Facciamo un passo indietro, per chi negli ultimi mesi avesse vissuto su Marte: The Get Down è una serie tv creata e girata appunto da Baz Luhrmann e prodotta da Netflix che racconta la nascita della cultura hip hop (ma anche della musica disco e del movimento punk) nella New York di ormai quarant’anni fa.
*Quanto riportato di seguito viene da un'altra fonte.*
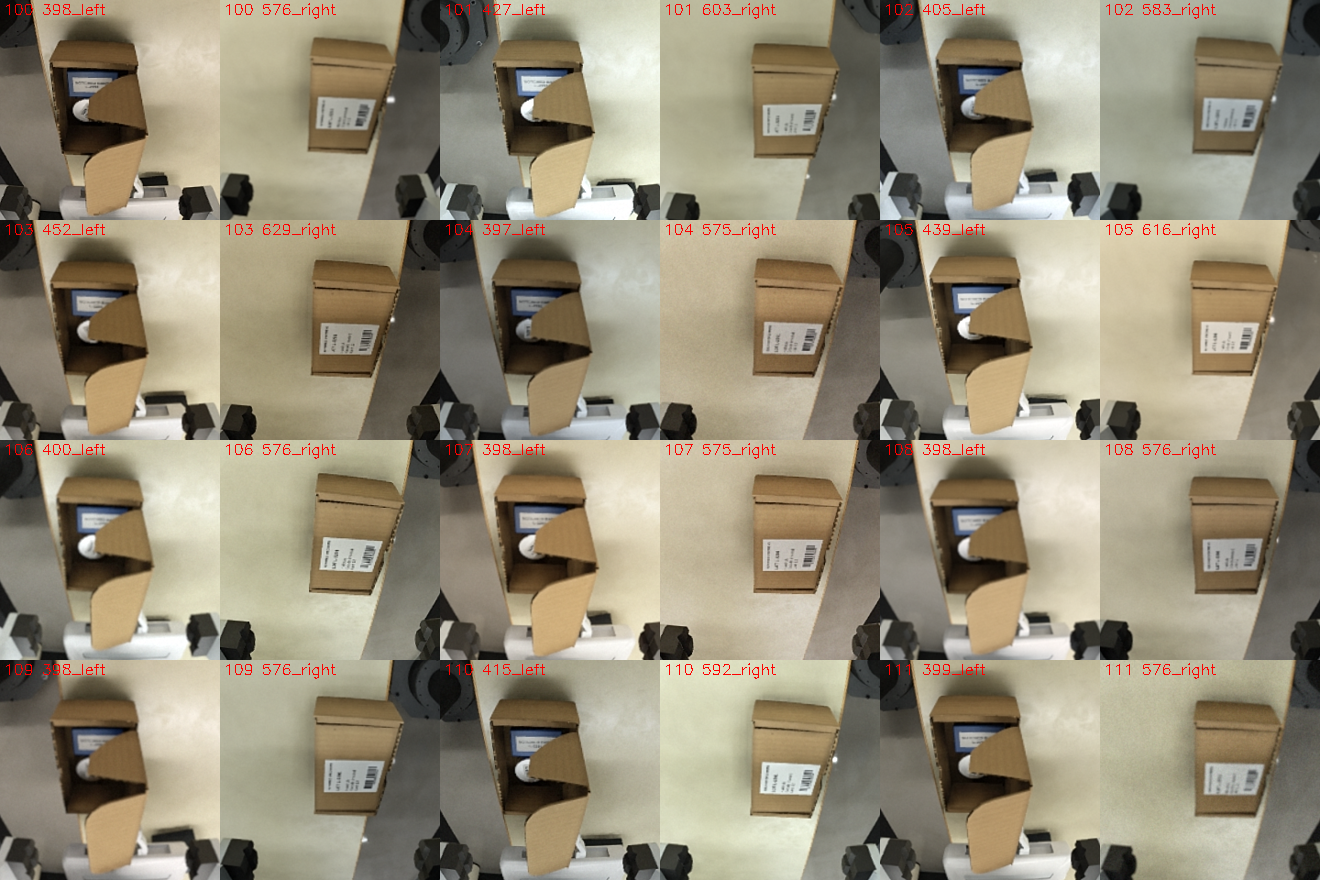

In molti avevano temuto che potesse deludere le aspettative, anche perché Lurhmann non ha mai avuto nulla a che fare con l’ambiente in questione, ma fin da subito è stato chiaro che l’intento dei produttori era quello di legarsi alle vere e genuine radici del movimento, tant’è che gli ambassador italiani prescelti per portare la buona novella anche qui da noi sono stati Bassi Maestro e Ghemon, due puristi assoluti quando si tratta di attenersi alla storia. Invitati sul set, hanno potuto toccare con mano e testimoniare l’enorme lavoro di ricerca e ricostruzione che è stato necessario per realizzare la serie, un lavoro che traspare in ogni fotogramma, dai costumi alle scenografie passando per la colonna sonora (che a volte include brani dell’epoca, come Apache, Bad girls o Play that funky music white boy, e altre volte rielabora e riprende in maniera perfetta e riconoscibilissima gli accordi di altri brani leggendari per creare nuove atmosfere, vedi alla voce Jesus Christ Superstar o Don’t leave me this way).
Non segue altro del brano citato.